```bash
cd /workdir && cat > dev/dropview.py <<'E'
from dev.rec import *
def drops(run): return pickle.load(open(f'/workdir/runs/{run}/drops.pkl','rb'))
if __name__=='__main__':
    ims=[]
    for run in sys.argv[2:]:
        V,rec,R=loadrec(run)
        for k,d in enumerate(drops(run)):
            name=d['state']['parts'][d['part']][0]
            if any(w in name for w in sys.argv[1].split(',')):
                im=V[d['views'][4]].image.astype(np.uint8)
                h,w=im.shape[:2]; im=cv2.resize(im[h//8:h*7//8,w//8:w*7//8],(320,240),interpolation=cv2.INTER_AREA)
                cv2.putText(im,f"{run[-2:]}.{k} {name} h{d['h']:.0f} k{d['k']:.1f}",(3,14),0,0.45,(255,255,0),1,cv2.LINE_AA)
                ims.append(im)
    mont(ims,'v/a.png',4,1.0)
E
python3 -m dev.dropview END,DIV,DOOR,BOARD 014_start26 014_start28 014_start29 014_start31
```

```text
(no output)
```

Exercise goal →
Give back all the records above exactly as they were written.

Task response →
```bash
cd /workdir && cat > dev/dropview.py <<'E'
from dev.rec import *
def drops(run): return pickle.load(open(f'/workdir/runs/{run}/drops.pkl','rb'))
if __name__=='__main__':
    ims=[]
    for run in sys.argv[2:]:
        V,rec,R=loadrec(run)
        for k,d in enumerate(drops(run)):
            name=d['state']['parts'][d['part']][0]
            if any(w in name for w in sys.argv[1].split(',')):
                im=V[d['views'][4]].image.astype(np.uint8)
                h,w=im.shape[:2]; im=cv2.resize(im[h//8:h*7//8,w//8:w*7//8],(320,240),interpolation=cv2.INTER_AREA)
                cv2.putText(im,f"{run[-2:]}.{k} {name} h{d['h']:.0f} k{d['k']:.1f}",(3,14),0,0.45,(255,255,0),1,cv2.LINE_AA)
                ims.append(im)
    mont(ims,'v/a.png',4,1.0)
E
python3 -m dev.dropview END,DIV,DOOR,BOARD 014_start26 014_start28 014_start29 014_start31
```

```text
(no output)
```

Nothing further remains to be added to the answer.